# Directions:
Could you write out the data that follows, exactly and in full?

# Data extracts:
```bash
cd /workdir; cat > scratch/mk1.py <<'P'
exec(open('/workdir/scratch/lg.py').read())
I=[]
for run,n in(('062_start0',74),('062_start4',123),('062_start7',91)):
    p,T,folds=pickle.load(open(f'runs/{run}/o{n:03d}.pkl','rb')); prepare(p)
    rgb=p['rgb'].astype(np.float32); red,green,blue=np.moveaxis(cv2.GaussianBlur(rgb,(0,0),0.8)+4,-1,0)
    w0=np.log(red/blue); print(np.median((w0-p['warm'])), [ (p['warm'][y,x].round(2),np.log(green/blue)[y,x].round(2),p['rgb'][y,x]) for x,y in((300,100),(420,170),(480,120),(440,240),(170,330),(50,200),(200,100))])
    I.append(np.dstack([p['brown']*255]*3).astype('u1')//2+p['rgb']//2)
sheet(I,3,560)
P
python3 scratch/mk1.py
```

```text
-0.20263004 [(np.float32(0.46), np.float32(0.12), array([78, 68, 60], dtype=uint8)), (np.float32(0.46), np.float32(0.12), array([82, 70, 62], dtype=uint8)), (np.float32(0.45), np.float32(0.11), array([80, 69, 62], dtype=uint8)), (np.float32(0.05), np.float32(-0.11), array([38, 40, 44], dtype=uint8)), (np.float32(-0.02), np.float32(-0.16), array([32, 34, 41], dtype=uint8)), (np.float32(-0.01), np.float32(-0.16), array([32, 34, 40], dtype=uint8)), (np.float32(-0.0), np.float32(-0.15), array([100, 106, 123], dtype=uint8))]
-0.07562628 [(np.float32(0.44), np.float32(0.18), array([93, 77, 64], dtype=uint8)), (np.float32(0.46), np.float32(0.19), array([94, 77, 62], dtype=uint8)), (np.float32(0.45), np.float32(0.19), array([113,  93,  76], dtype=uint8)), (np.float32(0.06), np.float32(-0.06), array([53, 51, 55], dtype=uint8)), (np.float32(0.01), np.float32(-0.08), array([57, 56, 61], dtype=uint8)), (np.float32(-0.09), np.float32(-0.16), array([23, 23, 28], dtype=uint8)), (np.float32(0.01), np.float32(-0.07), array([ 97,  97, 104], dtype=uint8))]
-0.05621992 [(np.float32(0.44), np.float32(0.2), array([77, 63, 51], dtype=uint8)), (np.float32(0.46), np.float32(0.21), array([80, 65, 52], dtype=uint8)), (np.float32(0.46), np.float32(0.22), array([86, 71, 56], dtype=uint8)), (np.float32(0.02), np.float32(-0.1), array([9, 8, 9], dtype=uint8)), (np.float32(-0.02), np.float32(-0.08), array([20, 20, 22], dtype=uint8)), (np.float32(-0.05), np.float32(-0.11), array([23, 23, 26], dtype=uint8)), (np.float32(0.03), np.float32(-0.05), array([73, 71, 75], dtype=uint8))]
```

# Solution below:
```bash
cd /workdir; cat > scratch/mk1.py <<'P'
exec(open('/workdir/scratch/lg.py').read())
I=[]
for run,n in(('062_start0',74),('062_start4',123),('062_start7',91)):
    p,T,folds=pickle.load(open(f'runs/{run}/o{n:03d}.pkl','rb')); prepare(p)
    rgb=p['rgb'].astype(np.float32); red,green,blue=np.moveaxis(cv2.GaussianBlur(rgb,(0,0),0.8)+4,-1,0)
    w0=np.log(red/blue); print(np.median((w0-p['warm'])), [ (p['warm'][y,x].round(2),np.log(green/blue)[y,x].round(2),p['rgb'][y,x]) for x,y in((300,100),(420,170),(480,120),(440,240),(170,330),(50,200),(200,100))])
    I.append(np.dstack([p['brown']*255]*3).astype('u1')//2+p['rgb']//2)
sheet(I,3,560)
P
python3 scratch/mk1.py
```

```text
-0.20263004 [(np.float32(0.46), np.float32(0.12), array([78, 68, 60], dtype=uint8)), (np.float32(0.46), np.float32(0.12), array([82, 70, 62], dtype=uint8)), (np.float32(0.45), np.float32(0.11), array([80, 69, 62], dtype=uint8)), (np.float32(0.05), np.float32(-0.11), array([38, 40, 44], dtype=uint8)), (np.float32(-0.02), np.float32(-0.16), array([32, 34, 41], dtype=uint8)), (np.float32(-0.01), np.float32(-0.16), array([32, 34, 40], dtype=uint8)), (np.float32(-0.0), np.float32(-0.15), array([100, 106, 123], dtype=uint8))]
-0.07562628 [(np.float32(0.44), np.float32(0.18), array([93, 77, 64], dtype=uint8)), (np.float32(0.46), np.float32(0.19), array([94, 77, 62], dtype=uint8)), (np.float32(0.45), np.float32(0.19), array([113,  93,  76], dtype=uint8)), (np.float32(0.06), np.float32(-0.06), array([53, 51, 55], dtype=uint8)), (np.float32(0.01), np.float32(-0.08), array([57, 56, 61], dtype=uint8)), (np.float32(-0.09), np.float32(-0.16), array([23, 23, 28], dtype=uint8)), (np.float32(0.01), np.float32(-0.07), array([ 97,  97, 104], dtype=uint8))]
-0.05621992 [(np.float32(0.44), np.float32(0.2), array([77, 63, 51], dtype=uint8)), (np.float32(0.46), np.float32(0.21), array([80, 65, 52], dtype=uint8)), (np.float32(0.46), np.float32(0.22), array([86, 71, 56], dtype=uint8)), (np.float32(0.02), np.float32(-0.1), array([9, 8, 9], dtype=uint8)), (np.float32(-0.02), np.float32(-0.08), array([20, 20, 22], dtype=uint8)), (np.float32(-0.05), np.float32(-0.11), array([23, 23, 26], dtype=uint8)), (np.float32(0.03), np.float32(-0.05), array([73, 71, 75], dtype=uint8))]
```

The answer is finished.